# Has this construction, which builds a symmetric multicategory from a commutative monoid, been described or studied anywhere, and if so, where?

Whenever $R$ is a commutative ring, write $R[x^{(n)}]$ for the set of all $p \in R[x]$ such that $p$ is a monic polynomial of degree $n$. Then $R[x^{(n)}]$ is not closed under sums, nor does it contain $0$. Nonetheless, it becomes an $R$-affine space in a natural way. Furthermore, for all natural numbers $n$ and $m$, there is a product function

$$C^{n,m} : R[x^{(n)}] \times R[x^{(m)}] \rightarrow R[x^{(n+m)}]$$

defined by $C^{n,m}(p,q) = pq.$ This holds irrespective of whether or not the commutative ring $R$ is integral. Furthermore, the $C$ family of functions satisfies analogues of all the usual axioms for a commutative monoid: for example, commutativity becomes:

$$C^{m,n}(p,q) = C^{n,m}(q,p)$$

Hence the monic polynomials in $R[x]$ form a multisorted algebraic structure in a natural way. The most elegant way to describe such algebraic structures uses multicategories.

To any additively-denoted commutative monoid $N$, we can assign a symmetric multicategory $N^{sym}$ whose objects are the elements of $N$, presented as follows.

Generators. The following collection of multiarrows, as $n$ and $m$ and vary over $N$.

$$C^{n,m} : n,m \rightarrow n+m.$$

Relations. The obvious analogues of the usual commutative monoid axioms.

(Not 100% sure this description of $N^{sym}$ works, but you get the general idea.)

Anyway, the upshot is that:

• $\{0\}^{sym}$ is the symmetric operad whose algebras in $\mathbf{Set}$ are commutative monoids.
• $\mathbb{N}^{sym}$ is the symmetric multicategory whose algebras in the symmetric multicategory of $R$-affine spaces are precisely the kinds of things we were trying to describe.

Question. Has this construction, which builds a symmetric multicategory from a commutative monoid, been described or studied anywhere, and if so, where? And if not, is it nonetheless a special case of a familiar construction?

I am also interested in terminology for some or all of the following concepts:

• The construction $N \mapsto N^{sym}$ that takes commutative monoids to symmetric multicategories.
• The symmetric multicategory $\mathbb{N}^{sym}$
• The algebras of $\mathbb{N}^{sym}$ in the symmetric multicategory of $R$-affine spaces.
• The functor that maps a commutative ring $R$ to the collection (viewed as an object of the above category) of monic polynomials in $R[x].$

Let me work instead in the language of symmetric monoidal categories. There is a forgetful functor from categories to sets sending a category to its set of objects, and this functor has a left adjoint sending a set to the "discrete category" on that set, with no non-identity morphisms.

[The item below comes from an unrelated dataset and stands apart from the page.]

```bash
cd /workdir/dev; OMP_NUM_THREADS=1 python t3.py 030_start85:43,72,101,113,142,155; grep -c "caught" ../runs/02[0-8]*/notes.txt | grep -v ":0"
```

This left adjoint is symmetric monoidal with respect to the cartesian product, and so it preserves both monoids and commutative monoids; in particular, it sends monoids in sets to monoidal categories and commutative monoids in sets to symmetric monoidal categories. The outputs of these constructions are distinguished by the fact that their underlying categories are discrete.

I don't have a name for this construction, but then again I also don't have a name for the construction which, given a group, equips that group with the discrete topology.

Every (commutative) monoid can be regarded as a (symmetric) monoidal category as in Qiaochu's answer.

There is an adjunction between the categories of multicategories and monoidal categories, see for example:

C. Hermida, Representable multicategories, Advances in Mathematics 151 2 (2000) 164-225.

The left adjoint in this adjunction is usually called the "free monoidal category functor", and the right adjoint is called the "underlying multicategory functor".

So if you want a name, you can call your object the "underlying (symmetric) multicategory of a discrete (symmetric) monoidal category".